Sigmoid algorithm for calculating particle boundary layer based on mie scattering lidar
ZHU Yu-lei1,2, NI Chang-jian1, DENG Pei-yun1
1. Plateau Atmosphere and Environment Key Laboratory of Sichuan Province, College of Atmospheric Sciences, Chengdu University of Information Technology, Chengdu 610225, China;
2. Guizhou Meteorological Observatory, Guiyang 550002, China
Based on the data of atmospheric extinction coefficient detected by Mie scattering lidar from June 2013 to May 2015 of Chengdu, it was found that there was a S-shaped transitional zone between aerosol extinction and molecular extinction above mixing layer, and sigmoid function was used to simulate this vertical distribution.

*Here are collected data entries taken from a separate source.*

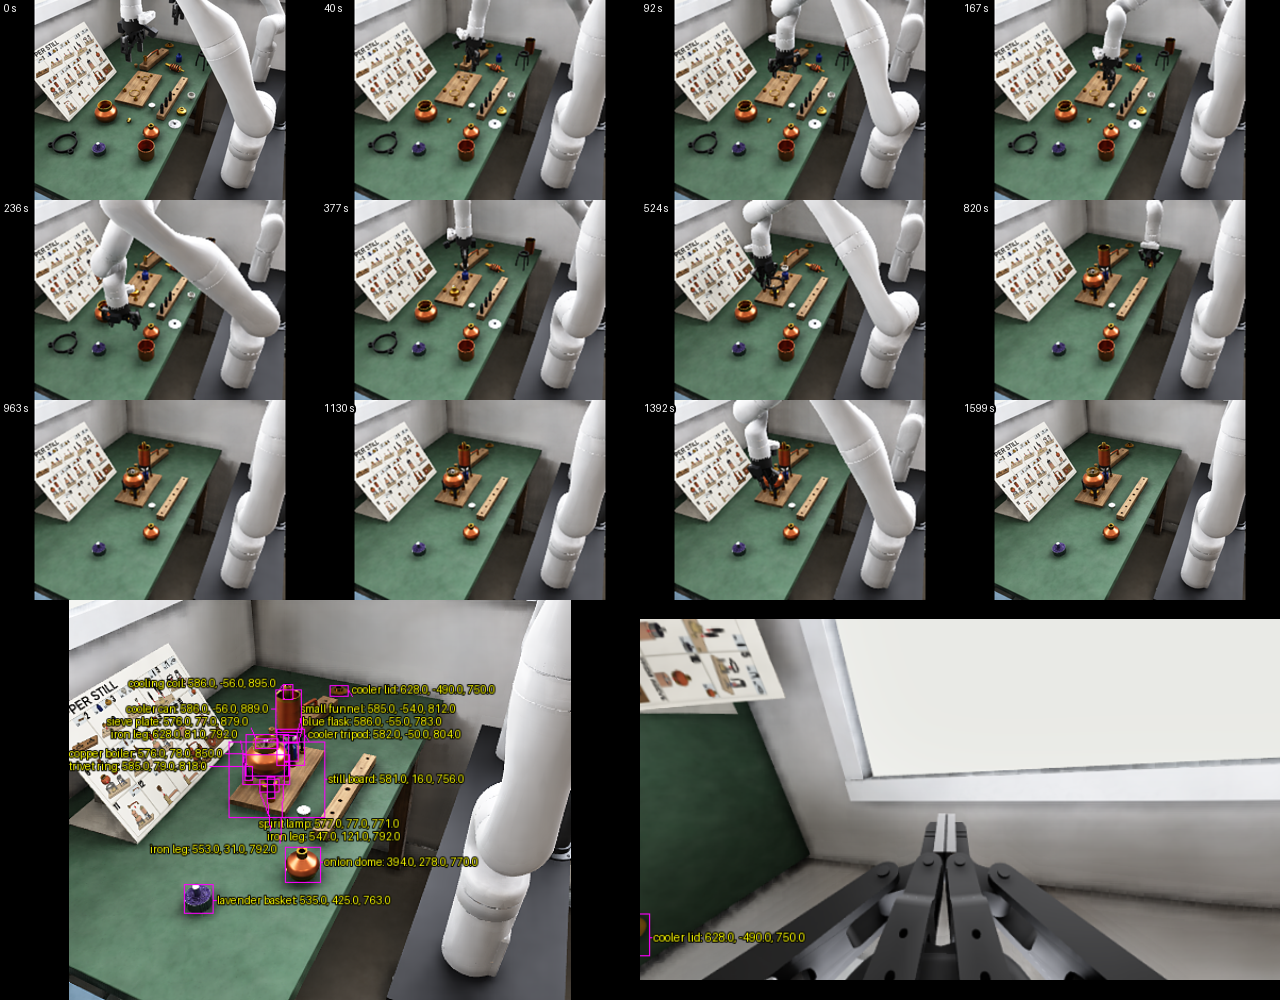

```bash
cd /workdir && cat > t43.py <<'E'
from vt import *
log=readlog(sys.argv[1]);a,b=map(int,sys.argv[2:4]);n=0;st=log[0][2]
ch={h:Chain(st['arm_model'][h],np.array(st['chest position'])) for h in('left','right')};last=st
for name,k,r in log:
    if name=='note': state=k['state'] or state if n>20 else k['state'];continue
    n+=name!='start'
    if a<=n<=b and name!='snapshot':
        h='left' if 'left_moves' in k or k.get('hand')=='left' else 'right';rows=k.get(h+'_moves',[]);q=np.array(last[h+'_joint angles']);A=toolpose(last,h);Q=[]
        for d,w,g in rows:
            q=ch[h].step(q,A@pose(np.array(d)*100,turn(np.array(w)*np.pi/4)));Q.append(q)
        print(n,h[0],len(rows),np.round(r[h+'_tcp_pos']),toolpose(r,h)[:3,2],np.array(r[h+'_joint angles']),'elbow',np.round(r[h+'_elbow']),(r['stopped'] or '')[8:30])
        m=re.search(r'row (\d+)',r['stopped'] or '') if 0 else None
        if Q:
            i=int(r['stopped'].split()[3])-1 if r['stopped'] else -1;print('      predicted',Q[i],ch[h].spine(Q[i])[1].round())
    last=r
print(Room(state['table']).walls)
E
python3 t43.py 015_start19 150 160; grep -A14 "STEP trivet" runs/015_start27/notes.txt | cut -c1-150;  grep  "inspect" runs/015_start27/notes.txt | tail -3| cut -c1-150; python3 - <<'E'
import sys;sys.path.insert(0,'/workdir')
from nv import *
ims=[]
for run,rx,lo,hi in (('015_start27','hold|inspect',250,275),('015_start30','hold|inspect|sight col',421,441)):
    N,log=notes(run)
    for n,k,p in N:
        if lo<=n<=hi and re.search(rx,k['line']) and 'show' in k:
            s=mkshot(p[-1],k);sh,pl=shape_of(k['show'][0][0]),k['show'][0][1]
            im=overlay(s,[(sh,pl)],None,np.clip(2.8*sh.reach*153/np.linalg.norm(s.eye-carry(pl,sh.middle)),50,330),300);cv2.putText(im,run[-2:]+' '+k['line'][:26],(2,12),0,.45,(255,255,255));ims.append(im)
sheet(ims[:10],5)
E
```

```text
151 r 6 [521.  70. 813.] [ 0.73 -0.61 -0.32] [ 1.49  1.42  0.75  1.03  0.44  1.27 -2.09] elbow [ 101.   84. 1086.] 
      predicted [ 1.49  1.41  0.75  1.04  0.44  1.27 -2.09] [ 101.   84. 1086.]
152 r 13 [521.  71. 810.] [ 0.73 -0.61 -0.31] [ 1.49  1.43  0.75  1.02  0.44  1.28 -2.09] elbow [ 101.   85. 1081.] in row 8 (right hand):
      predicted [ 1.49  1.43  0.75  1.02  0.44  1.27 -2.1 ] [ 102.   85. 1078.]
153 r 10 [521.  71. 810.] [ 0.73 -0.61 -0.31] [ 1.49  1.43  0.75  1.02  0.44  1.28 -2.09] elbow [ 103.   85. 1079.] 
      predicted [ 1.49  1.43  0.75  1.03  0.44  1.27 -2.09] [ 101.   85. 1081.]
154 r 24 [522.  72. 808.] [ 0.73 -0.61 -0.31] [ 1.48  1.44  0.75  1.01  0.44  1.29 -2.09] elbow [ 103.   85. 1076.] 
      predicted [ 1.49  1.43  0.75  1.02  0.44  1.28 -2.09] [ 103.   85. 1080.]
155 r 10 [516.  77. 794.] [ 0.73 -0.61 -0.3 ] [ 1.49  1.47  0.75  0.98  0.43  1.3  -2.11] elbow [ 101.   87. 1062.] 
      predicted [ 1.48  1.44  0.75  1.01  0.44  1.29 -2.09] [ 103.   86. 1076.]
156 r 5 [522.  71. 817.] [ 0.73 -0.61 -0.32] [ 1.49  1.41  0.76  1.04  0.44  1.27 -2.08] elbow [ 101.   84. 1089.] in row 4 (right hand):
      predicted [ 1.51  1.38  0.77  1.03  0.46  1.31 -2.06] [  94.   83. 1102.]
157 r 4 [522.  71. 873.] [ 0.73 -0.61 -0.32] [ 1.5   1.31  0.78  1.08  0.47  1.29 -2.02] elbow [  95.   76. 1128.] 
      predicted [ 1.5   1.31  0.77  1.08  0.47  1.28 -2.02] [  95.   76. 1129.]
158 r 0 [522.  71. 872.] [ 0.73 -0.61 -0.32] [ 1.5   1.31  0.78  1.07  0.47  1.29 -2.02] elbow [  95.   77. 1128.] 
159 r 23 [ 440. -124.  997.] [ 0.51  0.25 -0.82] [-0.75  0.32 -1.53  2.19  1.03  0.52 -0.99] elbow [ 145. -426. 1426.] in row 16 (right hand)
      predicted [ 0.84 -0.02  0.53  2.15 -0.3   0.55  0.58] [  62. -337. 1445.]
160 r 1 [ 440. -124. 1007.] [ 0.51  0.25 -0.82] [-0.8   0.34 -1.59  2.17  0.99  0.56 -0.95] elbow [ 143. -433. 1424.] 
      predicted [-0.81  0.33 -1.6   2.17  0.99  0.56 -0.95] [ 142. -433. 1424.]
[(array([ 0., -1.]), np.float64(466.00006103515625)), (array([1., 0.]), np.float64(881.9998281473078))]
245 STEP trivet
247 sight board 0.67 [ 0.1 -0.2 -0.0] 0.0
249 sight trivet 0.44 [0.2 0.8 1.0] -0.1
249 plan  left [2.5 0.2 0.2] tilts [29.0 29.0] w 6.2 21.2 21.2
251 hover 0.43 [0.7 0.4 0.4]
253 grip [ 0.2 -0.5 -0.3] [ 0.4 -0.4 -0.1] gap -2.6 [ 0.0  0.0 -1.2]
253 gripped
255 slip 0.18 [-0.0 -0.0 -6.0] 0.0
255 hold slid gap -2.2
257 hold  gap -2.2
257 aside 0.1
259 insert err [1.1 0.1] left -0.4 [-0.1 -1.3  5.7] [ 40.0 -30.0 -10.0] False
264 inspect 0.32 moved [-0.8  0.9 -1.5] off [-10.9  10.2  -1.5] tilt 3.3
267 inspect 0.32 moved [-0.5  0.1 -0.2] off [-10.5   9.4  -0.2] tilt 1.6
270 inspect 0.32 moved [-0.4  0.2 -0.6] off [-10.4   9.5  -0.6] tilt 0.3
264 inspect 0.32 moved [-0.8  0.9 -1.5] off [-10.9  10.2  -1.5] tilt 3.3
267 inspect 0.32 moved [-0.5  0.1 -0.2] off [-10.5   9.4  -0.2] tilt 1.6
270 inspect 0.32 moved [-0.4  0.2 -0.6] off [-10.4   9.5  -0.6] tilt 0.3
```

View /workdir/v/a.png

By obtaining the heights of the upper and lower maximum curvature points of the function, a sigmoid algorithm for calculating the transition zone of particle boundary layer based on Mie scattering lidar was proposed. The results showed that, as to the atmospheric extinction coefficient in the transition zone and its vicinity, simulated profiles and measured ones maintained a significant correlation, and the correlation coefficients of the two in spring, summer, autumn and winter were 0.9971±0.0052, 0.9935±0.0167, 0.9979±0.0038 and 0.99895±0.0021 respectively (Passing the significance test of 0.05). Further researches indicated that there existed a good correspondence between the transition zone of particle boundary layer calculated by sigmoid algorithm and the inversion layer identified by sounding data in Wenjiang station.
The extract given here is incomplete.